I know it is traditional that the fourth/fifth line “nam fures dextra coercet obscaenoque ruber porrectus ab inguine palus….”, is normally left untranslated on the grounds that only the classically-educated upper classes are sufficiently sophisticated not to fall over with an attack of the vapours upon reading it. However apart from the “single member of the public” in Yorkshire, I think these days we are better able to cope with phalli than with Latin text so I have given the translation as it appears on the excellent website http://www.poetryintranslation.com/PITBR/Latin/Horacehome.htm
should you feel like researching further.
It is virtually impossible for any one of my generation, educated at the end of two millennia of Christian–inspired shame and smut to envisage the Roman concept of guilt- free sex. Perhaps today’s teenagers are the first for centuries to take it in their stride and rather than tut-tutting, it may be healthier to say good luck to them provided we aren’t expected to pay for the consequences. However for those modern gardeners who would prefer not to be seen giving their Herm a little rub to make their sprouts grow, there are Terms. These unfortunate chaps have been emasculated, indeed those in Vinckboon’s Seventeenth century “Susanna” , look positively androgynous, - and their name although similar, is derived from their marking the boundaries of a garden, thereby falling under the aegis of the god Terminus.. They are thus pillars with a deity on top, intended less to bring fertility to the garden than to provide good fortune to those travelling from its borders and beyond, which is why they are also frequently found at roadsides. Lewis and Short’s standard Latin dictionary 1880 edition coyly confuses the issue by defining “Herm” but only mentioning the head on the pillar, so apparently describing a “Term” not a “Herm”, but this is not necessarily the instance of Victorian prudery it initially appears. The extent to which the tutelary deities, Hermes and Terminus differ from one another is blurred, in addition mythologists seem to think that the attributes of Terminus were those of Jupiter until he became a God in his own right.

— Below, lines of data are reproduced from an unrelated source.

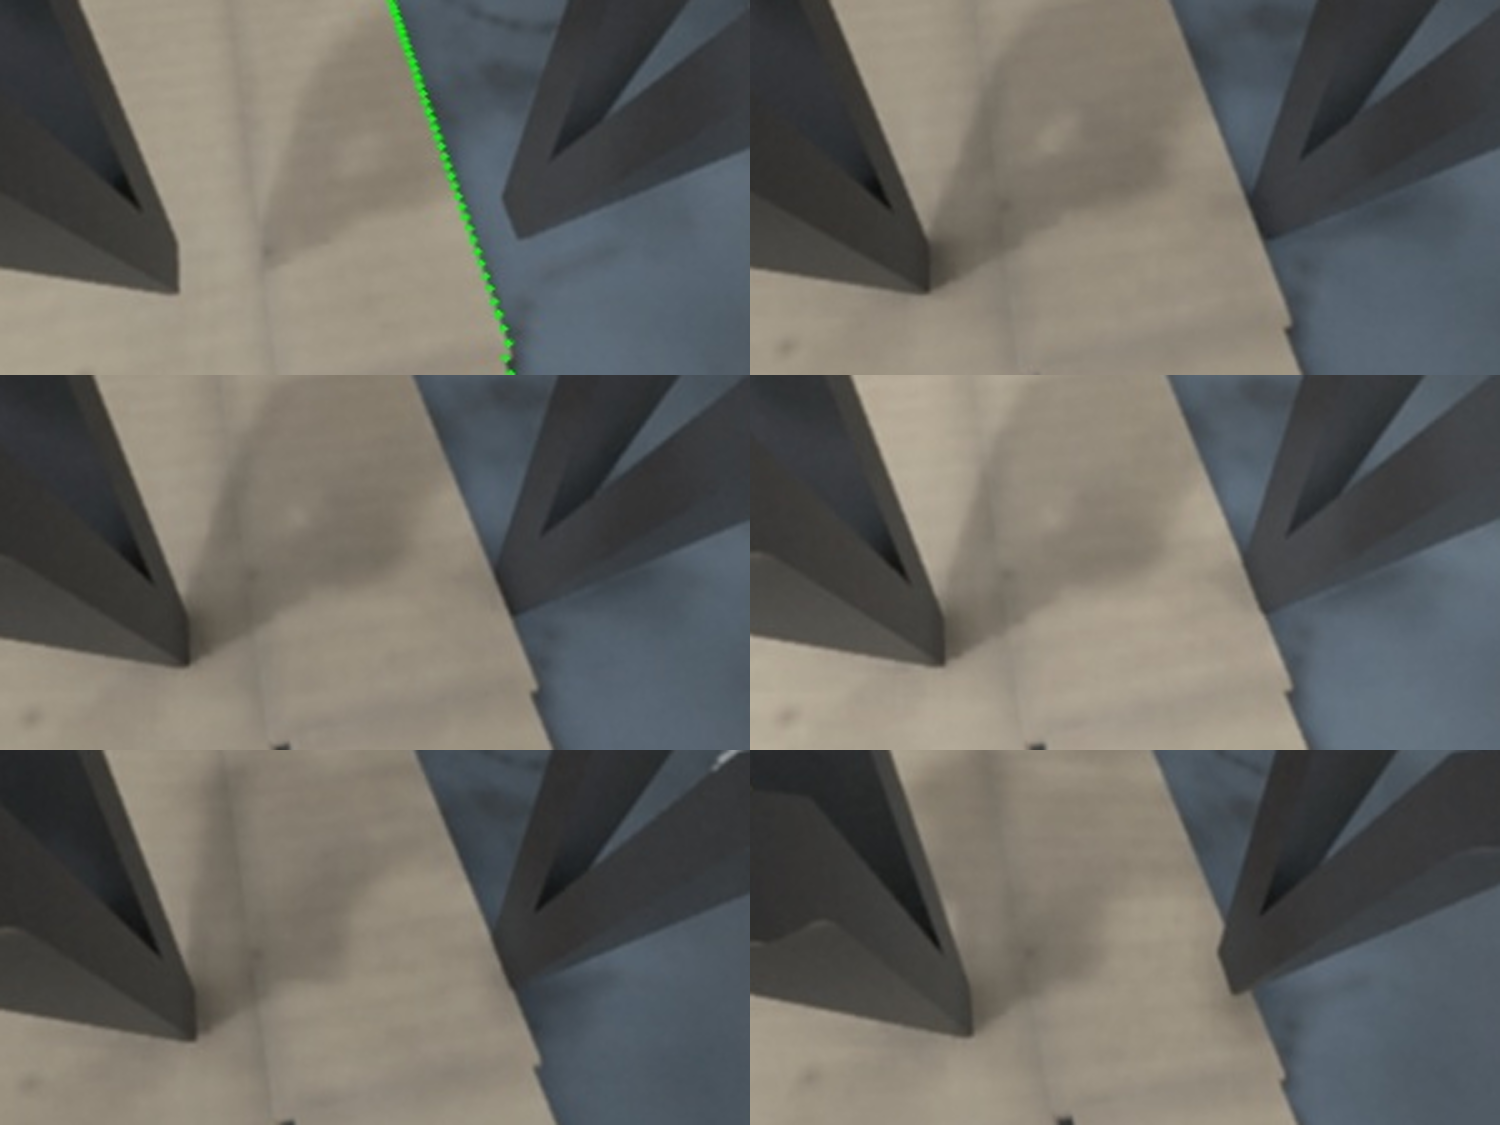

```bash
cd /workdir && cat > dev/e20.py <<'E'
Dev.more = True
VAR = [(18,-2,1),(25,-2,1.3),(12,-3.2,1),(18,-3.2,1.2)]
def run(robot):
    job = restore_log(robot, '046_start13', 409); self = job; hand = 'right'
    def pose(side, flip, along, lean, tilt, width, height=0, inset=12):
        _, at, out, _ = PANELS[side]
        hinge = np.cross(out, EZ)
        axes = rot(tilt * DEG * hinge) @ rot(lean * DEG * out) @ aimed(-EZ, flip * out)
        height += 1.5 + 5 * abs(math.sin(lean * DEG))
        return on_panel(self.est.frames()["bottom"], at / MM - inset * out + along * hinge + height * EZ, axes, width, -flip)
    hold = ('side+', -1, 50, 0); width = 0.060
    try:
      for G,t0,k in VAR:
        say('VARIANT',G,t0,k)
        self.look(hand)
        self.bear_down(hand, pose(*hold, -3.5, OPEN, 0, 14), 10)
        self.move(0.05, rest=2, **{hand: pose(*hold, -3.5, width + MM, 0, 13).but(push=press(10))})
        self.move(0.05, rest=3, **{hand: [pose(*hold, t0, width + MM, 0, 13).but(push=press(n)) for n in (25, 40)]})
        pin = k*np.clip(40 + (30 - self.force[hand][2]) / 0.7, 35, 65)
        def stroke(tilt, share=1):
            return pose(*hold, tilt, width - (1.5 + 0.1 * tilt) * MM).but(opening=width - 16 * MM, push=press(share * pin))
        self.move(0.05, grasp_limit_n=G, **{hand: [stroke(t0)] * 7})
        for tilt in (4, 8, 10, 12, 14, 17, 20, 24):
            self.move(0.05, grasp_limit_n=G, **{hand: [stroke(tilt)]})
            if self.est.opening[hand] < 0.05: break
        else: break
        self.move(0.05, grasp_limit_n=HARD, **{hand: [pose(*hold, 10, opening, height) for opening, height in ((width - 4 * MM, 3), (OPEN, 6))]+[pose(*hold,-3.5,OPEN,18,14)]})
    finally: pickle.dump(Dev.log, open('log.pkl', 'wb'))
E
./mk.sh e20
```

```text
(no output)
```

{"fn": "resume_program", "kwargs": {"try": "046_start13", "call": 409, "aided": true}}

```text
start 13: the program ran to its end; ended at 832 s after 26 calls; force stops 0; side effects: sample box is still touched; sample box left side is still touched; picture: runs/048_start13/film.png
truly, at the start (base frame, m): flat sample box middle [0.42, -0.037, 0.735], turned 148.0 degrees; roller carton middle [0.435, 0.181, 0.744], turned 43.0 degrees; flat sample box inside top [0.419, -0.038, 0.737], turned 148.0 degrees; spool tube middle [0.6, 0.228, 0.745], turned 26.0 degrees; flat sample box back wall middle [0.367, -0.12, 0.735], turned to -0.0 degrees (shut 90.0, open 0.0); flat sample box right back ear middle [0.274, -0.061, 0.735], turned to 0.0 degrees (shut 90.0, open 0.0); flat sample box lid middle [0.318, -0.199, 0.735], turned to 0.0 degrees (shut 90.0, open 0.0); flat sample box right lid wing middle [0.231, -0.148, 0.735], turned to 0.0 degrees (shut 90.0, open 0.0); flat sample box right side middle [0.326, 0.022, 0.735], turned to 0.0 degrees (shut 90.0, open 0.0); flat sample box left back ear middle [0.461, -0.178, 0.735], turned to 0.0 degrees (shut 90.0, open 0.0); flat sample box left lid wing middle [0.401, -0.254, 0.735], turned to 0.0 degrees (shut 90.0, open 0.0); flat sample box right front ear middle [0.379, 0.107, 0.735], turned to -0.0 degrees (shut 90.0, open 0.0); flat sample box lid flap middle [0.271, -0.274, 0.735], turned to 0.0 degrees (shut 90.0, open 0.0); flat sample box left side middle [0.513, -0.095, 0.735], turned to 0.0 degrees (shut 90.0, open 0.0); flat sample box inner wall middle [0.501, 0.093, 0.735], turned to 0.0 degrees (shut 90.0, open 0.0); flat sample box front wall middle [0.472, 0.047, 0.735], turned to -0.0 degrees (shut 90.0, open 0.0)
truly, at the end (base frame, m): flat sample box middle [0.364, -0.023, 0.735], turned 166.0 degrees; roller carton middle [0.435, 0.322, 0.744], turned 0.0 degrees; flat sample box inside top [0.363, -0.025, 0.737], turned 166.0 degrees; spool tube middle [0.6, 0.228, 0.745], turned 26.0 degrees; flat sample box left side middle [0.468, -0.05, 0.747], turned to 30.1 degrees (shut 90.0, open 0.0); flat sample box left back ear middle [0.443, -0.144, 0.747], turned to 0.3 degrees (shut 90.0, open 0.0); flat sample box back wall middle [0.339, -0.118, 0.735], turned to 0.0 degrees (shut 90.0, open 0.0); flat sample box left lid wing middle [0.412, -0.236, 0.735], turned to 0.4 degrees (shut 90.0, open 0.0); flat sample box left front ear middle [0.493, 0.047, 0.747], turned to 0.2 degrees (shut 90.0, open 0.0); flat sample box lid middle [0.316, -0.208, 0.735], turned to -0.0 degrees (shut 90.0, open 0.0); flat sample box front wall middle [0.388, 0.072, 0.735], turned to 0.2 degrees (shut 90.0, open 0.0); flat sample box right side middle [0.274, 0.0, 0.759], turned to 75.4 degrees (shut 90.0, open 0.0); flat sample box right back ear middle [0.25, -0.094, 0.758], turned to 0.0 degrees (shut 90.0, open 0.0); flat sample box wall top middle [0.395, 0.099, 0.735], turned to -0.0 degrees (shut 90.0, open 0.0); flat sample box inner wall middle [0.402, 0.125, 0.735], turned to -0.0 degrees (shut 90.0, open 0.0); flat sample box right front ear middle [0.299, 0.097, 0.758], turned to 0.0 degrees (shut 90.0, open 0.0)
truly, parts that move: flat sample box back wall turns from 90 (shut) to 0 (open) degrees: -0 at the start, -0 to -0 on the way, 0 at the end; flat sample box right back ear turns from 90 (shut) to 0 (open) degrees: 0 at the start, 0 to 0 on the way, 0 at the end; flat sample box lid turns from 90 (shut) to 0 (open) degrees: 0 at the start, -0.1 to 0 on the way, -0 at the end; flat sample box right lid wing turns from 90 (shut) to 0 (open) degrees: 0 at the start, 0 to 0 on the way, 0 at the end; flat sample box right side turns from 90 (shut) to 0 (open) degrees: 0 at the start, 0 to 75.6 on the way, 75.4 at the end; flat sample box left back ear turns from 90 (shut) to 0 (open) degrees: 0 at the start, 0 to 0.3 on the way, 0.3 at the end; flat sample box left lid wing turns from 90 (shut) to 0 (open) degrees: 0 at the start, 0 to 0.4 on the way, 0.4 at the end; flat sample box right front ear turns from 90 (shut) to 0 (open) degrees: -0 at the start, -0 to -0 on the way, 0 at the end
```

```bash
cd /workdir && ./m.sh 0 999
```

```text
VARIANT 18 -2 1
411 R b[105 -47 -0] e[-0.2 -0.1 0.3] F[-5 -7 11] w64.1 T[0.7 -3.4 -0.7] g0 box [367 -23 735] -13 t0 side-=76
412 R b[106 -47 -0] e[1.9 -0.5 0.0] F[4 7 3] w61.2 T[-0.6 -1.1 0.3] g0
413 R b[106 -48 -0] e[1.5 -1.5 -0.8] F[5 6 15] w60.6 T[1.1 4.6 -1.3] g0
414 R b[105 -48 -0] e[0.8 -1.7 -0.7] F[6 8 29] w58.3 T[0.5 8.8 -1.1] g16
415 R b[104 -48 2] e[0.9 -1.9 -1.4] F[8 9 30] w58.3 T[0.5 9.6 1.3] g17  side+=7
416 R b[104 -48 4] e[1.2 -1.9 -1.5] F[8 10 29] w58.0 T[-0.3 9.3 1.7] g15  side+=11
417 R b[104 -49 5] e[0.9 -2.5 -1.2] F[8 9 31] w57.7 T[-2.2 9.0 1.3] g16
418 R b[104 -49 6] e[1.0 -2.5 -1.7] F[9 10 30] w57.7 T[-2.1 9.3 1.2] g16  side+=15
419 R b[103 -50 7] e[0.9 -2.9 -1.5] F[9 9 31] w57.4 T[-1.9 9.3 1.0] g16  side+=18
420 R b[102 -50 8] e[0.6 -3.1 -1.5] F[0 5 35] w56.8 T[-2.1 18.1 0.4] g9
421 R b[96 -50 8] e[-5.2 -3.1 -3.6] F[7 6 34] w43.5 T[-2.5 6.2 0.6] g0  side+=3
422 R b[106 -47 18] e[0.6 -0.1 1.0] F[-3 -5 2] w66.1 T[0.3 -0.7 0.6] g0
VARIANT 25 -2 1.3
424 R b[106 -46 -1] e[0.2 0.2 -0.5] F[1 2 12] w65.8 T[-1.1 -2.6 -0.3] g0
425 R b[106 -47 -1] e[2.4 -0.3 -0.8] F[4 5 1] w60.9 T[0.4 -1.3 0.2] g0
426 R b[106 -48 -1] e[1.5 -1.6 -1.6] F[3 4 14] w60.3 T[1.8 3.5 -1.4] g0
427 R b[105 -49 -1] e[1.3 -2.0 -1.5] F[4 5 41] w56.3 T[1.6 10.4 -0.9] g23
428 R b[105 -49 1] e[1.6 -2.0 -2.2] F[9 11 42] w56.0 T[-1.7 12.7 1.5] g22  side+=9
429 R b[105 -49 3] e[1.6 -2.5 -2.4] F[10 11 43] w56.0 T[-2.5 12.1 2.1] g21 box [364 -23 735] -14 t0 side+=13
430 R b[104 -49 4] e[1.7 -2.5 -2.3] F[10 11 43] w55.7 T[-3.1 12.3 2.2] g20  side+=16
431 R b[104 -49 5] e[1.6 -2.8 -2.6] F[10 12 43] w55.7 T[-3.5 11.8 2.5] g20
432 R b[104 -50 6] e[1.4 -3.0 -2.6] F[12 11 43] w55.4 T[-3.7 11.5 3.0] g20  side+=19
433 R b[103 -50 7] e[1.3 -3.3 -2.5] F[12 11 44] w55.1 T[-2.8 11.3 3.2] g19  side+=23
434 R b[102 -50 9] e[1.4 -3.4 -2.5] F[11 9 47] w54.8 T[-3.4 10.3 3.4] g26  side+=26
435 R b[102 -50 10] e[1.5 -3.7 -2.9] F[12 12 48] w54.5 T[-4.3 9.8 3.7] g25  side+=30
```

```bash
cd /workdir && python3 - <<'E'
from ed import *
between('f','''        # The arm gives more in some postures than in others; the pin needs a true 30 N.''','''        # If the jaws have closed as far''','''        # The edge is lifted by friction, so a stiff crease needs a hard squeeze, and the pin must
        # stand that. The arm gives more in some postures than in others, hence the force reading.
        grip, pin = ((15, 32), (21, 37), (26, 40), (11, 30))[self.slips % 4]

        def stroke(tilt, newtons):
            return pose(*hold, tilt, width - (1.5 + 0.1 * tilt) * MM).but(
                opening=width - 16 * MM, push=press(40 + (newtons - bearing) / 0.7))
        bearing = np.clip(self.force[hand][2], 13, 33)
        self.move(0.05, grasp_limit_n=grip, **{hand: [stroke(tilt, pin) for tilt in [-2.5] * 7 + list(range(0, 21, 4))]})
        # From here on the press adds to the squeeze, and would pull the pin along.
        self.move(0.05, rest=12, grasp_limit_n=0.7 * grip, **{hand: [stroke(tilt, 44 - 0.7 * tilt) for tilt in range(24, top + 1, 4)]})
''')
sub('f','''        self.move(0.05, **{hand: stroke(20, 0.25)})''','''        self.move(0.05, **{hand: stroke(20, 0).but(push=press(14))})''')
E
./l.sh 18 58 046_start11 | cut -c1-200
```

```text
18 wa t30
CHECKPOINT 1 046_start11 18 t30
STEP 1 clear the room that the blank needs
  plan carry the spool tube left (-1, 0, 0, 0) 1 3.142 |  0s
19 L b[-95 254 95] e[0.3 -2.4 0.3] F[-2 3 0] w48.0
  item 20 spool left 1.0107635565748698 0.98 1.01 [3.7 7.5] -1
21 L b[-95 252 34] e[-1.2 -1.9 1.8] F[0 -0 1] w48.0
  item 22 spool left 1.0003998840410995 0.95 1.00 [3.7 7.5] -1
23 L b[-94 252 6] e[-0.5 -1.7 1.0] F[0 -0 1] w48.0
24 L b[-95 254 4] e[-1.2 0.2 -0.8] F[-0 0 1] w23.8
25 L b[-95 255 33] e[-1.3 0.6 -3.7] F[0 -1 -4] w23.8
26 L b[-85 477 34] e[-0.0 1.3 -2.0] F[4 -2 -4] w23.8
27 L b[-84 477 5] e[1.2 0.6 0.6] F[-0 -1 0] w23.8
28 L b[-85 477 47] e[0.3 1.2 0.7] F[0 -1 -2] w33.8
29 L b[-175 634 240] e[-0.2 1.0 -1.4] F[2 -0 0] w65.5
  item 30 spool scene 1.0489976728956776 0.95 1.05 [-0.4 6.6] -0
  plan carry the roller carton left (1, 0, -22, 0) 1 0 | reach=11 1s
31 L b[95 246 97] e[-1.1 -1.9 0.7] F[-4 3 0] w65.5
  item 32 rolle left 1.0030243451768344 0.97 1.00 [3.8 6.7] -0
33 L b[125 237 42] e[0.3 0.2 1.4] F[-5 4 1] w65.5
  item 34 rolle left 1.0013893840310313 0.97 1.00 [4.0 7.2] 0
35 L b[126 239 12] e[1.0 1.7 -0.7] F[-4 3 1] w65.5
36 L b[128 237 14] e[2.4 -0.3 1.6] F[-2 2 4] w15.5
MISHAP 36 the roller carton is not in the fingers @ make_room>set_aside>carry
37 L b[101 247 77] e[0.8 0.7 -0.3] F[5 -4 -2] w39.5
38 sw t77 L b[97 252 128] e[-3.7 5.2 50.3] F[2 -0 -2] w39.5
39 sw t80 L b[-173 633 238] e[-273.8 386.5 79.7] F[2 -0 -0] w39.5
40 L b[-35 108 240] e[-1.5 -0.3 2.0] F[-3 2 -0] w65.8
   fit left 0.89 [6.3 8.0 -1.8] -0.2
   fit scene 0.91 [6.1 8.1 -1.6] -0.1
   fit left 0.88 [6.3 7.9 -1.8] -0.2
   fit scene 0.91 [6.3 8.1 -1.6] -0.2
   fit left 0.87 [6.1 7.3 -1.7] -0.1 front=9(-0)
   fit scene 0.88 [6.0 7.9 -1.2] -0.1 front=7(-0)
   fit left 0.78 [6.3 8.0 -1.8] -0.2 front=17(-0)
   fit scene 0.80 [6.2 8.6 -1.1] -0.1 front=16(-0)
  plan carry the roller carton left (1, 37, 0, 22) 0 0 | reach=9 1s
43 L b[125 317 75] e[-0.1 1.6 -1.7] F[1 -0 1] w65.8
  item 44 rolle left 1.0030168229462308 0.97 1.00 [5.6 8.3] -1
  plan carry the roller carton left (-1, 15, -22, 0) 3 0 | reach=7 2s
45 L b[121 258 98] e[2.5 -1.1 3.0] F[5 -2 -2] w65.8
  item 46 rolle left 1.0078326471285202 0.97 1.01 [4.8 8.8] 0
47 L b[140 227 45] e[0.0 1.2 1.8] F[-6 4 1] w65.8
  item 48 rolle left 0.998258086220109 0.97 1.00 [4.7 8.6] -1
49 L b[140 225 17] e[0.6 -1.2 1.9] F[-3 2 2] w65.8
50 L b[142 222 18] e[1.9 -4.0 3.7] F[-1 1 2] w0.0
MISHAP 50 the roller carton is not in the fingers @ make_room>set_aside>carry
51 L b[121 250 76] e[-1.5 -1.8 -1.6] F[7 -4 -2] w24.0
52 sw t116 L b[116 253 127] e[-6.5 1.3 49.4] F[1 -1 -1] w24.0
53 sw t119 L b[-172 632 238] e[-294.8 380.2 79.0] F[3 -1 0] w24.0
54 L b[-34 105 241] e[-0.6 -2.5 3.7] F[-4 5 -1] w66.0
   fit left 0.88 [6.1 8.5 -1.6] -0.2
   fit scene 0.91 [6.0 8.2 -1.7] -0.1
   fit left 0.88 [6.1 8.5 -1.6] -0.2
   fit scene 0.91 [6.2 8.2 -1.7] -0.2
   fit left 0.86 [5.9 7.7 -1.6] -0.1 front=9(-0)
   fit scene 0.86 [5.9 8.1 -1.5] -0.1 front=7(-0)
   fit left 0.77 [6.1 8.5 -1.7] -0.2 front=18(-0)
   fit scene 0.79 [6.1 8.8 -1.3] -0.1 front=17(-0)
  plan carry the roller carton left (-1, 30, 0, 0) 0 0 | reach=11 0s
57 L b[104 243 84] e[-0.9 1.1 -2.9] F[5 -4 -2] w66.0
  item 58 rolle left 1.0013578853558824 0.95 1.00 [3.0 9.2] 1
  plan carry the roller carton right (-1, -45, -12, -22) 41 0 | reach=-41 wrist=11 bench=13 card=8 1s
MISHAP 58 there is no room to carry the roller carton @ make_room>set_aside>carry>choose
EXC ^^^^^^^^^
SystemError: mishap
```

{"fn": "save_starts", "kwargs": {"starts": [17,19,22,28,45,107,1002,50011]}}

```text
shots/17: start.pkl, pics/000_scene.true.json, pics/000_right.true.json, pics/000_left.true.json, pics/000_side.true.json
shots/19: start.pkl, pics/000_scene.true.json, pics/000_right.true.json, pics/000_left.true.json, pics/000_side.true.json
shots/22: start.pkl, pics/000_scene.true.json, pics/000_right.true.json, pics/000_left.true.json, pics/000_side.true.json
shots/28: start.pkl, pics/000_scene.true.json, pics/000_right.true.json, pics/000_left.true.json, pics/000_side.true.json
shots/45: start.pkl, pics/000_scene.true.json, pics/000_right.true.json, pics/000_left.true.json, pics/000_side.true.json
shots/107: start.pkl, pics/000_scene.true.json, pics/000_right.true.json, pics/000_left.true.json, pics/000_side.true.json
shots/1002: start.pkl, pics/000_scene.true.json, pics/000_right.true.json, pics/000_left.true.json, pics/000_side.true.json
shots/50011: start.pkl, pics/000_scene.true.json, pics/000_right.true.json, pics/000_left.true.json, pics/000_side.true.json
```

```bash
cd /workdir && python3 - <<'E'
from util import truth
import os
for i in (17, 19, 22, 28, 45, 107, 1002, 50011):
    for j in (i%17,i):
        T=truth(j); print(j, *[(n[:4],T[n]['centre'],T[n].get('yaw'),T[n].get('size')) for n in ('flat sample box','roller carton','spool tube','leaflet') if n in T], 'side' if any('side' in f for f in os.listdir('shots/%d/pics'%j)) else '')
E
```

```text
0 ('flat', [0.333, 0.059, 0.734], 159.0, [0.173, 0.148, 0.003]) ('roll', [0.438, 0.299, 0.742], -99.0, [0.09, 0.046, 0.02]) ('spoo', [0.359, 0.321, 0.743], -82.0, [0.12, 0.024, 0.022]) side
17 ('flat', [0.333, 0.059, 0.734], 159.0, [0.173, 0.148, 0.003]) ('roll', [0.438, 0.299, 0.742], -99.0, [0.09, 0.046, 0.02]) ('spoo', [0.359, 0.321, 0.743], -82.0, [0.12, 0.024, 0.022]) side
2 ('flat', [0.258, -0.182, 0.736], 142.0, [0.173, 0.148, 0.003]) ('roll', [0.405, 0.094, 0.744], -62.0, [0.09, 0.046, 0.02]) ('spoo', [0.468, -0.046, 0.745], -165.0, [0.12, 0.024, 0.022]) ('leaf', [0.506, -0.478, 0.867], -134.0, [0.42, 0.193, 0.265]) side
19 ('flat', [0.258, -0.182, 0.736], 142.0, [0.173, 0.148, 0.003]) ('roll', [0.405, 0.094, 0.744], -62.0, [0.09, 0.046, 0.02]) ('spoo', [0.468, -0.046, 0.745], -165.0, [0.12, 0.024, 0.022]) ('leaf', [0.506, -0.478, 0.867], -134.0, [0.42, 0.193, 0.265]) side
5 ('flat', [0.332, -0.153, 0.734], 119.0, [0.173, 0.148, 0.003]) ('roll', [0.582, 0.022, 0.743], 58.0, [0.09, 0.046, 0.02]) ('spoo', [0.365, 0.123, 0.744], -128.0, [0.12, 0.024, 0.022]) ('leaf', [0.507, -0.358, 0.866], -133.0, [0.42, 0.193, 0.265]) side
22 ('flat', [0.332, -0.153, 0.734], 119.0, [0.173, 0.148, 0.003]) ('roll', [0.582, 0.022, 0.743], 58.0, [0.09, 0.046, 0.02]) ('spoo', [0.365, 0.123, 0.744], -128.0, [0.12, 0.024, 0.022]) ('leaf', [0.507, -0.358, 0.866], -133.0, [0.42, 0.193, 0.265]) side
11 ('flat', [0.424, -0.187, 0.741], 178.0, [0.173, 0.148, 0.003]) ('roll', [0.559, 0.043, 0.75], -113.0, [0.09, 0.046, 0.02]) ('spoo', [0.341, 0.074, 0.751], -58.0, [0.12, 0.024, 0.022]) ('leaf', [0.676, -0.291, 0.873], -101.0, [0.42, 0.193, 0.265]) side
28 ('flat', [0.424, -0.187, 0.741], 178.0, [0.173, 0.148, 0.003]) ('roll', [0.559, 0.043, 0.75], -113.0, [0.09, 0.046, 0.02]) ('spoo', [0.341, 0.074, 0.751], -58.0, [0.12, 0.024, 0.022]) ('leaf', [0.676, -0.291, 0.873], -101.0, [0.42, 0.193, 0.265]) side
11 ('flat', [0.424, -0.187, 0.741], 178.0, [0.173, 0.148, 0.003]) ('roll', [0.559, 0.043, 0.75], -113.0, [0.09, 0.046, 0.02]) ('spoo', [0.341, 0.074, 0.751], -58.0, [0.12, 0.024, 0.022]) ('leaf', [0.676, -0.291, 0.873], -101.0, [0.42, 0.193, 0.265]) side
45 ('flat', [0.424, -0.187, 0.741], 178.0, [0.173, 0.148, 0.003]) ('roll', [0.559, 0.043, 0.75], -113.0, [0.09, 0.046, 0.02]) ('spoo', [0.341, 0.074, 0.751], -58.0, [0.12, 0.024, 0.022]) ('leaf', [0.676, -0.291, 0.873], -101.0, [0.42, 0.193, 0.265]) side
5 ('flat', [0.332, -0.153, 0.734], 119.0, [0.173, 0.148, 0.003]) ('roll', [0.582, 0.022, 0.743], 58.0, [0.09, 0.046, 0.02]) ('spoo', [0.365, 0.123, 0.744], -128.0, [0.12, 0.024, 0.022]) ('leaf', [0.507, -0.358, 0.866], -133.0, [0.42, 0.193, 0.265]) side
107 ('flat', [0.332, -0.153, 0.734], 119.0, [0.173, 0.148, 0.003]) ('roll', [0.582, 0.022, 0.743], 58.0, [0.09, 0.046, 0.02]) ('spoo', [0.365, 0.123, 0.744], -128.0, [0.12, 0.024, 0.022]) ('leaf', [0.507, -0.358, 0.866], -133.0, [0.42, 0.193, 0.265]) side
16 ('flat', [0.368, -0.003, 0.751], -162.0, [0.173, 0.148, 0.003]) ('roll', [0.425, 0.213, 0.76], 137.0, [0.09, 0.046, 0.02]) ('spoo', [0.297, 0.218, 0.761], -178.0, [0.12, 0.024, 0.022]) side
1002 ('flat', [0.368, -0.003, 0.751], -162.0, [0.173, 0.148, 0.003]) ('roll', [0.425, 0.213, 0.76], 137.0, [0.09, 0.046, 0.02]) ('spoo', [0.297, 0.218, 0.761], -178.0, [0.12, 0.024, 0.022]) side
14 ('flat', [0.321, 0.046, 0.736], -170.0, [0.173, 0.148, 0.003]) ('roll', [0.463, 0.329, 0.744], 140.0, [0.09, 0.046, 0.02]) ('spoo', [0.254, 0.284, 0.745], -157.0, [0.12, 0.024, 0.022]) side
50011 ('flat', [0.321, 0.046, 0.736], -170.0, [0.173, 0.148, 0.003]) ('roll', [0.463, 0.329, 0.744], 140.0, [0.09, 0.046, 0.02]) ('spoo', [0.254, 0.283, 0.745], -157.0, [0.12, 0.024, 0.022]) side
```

The basic divisions of Priapus, wholly a phallic garden fertility deity acting under Bacchus; Herms, less well endowed but slightly more house-trained, looking after the fortunes of the family as well as their fertility under the auspices of Hermes/Mercury, and the emasculated Terms of Terminus generally working outside the domestic orbit breaks down time and again under closer examination. Unfortunately, such an examination has been neglected for, since the eighteenth century schoolmasters have preferred to concentrate their efforts upon studies of syntax, rather than explaining the witty obscenities of classical authors. In so doing, they have given generations of students a life-long aversion to the classics but on the other hand, their concern for our moral welfare has provided endless amusement for the sarcastic writers of our own days. An example of the smudging of the lines between the deities is Walter’s suggestion[ii] that Herms rather than Terms were erected to wish travellers bon voyage at intersections and cross roads. Although I have seen little to back up this assertion, she may have a point in that it was Hermes who escorted travellers on their final journey to the underworld and could be expected to look after them at other times too. Against this, most of the shrines, pillars etc found at intersections were dedicated to Hecate, the Goddess of all dark things.. Whether she got the job because of the popular habit of gibbeting criminals at crossroads or whether the hanged were originally sacrifices to her, no one knows. Either way, a traveller faced with a mouldering corpse “Le soleil dessechiés et noircis: pies, corbeaux, nous ont les yeux cavés, et arrachié la barbe et les sourcis” as the ever-cheerful Villon, himself reprieved from hanging, was to write in the mid fifteenth century, would doubtless be assailed by worries wholly unconnected with fertility, -either his or the god’s. Instead , he would feel in urgent need of a good-luck Herm, Term or whatever to send him on his way.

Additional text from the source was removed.